Today, we revisit Rasheed Wallace’s ‘one-in-a-million’ buzzer-beater.
[Dunk History, collected: Our series on the most scintillating slams of yesteryear]
Leave it to Rasheed Wallace to gift us the most nonchalant reaction to “a one-in-a-million shot.”
The man who gave us “ball don’t lie” and “both teams played hard” also delivered, “It isn’t like it won a championship or anything,” after drilling a 62-foot heave as time expired in regulation of an overtime win.
Carmelo Anthony’s Denver Nuggets led the Detroit Pistons 98-95 following a pair of Allen Iverson free throws. Pistons point guard Chauncey Billups missed his chance to answer, and the Nuggets corralled the rebound in the final seconds. For some reason, Nuggets coach George Karl called for a timeout with 1.5 seconds remaining on the clock, setting up an unnecessary game-ending inbounds pass at midcourt.
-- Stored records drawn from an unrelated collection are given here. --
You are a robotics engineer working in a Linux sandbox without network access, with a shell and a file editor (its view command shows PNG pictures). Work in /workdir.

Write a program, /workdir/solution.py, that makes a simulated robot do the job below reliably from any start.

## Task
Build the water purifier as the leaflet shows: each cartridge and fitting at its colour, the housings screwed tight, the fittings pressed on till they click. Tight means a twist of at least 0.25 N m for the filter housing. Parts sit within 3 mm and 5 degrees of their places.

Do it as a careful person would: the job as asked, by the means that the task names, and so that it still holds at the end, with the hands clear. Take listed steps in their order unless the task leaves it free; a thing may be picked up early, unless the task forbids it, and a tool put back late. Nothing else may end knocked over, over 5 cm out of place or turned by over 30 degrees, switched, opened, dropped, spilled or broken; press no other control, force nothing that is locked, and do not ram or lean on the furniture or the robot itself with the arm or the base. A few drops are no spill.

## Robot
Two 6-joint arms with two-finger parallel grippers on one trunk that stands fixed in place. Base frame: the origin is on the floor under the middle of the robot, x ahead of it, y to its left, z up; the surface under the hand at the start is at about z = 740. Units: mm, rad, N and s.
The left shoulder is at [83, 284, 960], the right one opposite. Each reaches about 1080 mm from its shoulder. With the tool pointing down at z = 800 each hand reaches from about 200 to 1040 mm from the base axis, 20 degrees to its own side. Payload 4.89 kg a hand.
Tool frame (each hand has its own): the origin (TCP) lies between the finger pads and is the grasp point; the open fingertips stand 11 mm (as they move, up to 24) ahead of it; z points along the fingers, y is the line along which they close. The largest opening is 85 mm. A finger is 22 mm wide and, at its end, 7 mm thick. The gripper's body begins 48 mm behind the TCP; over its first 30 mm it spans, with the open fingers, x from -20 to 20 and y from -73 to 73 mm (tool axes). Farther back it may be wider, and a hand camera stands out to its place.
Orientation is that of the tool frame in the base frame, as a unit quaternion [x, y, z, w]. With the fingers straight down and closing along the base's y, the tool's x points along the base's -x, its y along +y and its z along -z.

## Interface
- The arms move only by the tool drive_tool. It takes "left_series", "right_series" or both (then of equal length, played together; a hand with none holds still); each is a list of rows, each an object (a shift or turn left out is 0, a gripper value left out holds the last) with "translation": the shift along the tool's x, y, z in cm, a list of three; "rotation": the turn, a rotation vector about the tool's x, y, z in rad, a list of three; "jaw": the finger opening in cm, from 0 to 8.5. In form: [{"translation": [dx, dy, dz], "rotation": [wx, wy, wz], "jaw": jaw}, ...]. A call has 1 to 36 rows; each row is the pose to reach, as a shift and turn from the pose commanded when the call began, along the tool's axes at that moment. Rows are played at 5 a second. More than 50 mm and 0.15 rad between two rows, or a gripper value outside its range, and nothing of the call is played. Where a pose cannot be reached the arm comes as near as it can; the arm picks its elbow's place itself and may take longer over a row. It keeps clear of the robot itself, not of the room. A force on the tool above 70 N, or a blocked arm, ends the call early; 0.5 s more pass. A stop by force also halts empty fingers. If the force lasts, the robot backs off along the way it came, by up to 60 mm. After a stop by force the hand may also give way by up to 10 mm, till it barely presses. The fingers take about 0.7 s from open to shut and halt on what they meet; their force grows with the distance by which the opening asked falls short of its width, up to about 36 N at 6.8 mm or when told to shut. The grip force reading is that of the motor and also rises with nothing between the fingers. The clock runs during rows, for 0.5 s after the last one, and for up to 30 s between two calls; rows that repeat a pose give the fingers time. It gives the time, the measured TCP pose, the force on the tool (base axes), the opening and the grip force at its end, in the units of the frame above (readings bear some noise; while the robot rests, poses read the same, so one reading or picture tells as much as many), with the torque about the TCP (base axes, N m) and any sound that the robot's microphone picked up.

Inside Detroit’s huddle, coach Flip Saunders reportedly told his charges, “Strange things happen. We might as well try to get something crazy,” and the Pistons executed that game plan to perfection.
Detroit forward Tayshaun Prince denied Marcus Camby’s entry pass intended for Anthony, and Wallace went to work. The four-time All-Star corralled the loose ball and launched it two-handed toward the basket, banking home one of the most unlikely buzzer-beaters ever to send an NBA game into overtime.
As the rest of the Pistons erupted, Wallace simply spun toward the bench and held his index finger aloft.
“We shoot those all the time before the game,” Wallace told reporters after the game, as his teammates’ locker-room celebration muffled his joke about calling glass from beyond halfcourt. “This one went in, but it isn’t like it won a championship or anything.”
It is nice to know Sheed reacts to all-time shots much the same way I imagine he does a trashcan toss.
Detroit was in the midst of five straight Eastern Conference finals appearances, nearly three removed from its 2004 title, but Wallace’s long triple was a feat unto itself. Nobody saw it coming, especially Karl. Denver’s coach was not alone. Pistons fans inside The Palace had already begun heading for the exits during the last-second timeout, and the Nuggets were leaving the court before Wallace fired the shot.
“I’m sure George is second-guessing himself for calling that timeout,” Saunders told gathered media afterward, per the Associated Press. “But that’s a one-in-a-million shot. It might never happen again.”
Wallace scored eight of his 22 points in the final 2:19 of overtime, including another game-tying 3-pointer with 59 seconds remaining in an eventual 113-109 win, and the Nuggets were not happy about it.
“You could give him a hundred and he wouldn’t make one, but he made one,” Karl told reporters after the game, apparently never having seen Wallace practice them. “I personally would have liked the ball to be thrown more toward the rim or the corner, but you can’t criticize a lucky shot. That was a lucky shot.”
“Sheed hit that shot,” Anthony added, via The Denver Post. “It was a lucky shot. It was luck.”
Wallace did not seem to be bothered by the blatant disrespect for his tried-and-true heaving abilities.
As he told the press following his iconic shot, “I’ll take it either way.”
Rasheed Wallace, one of the great philosophers of our generation, let the ball tell the truth.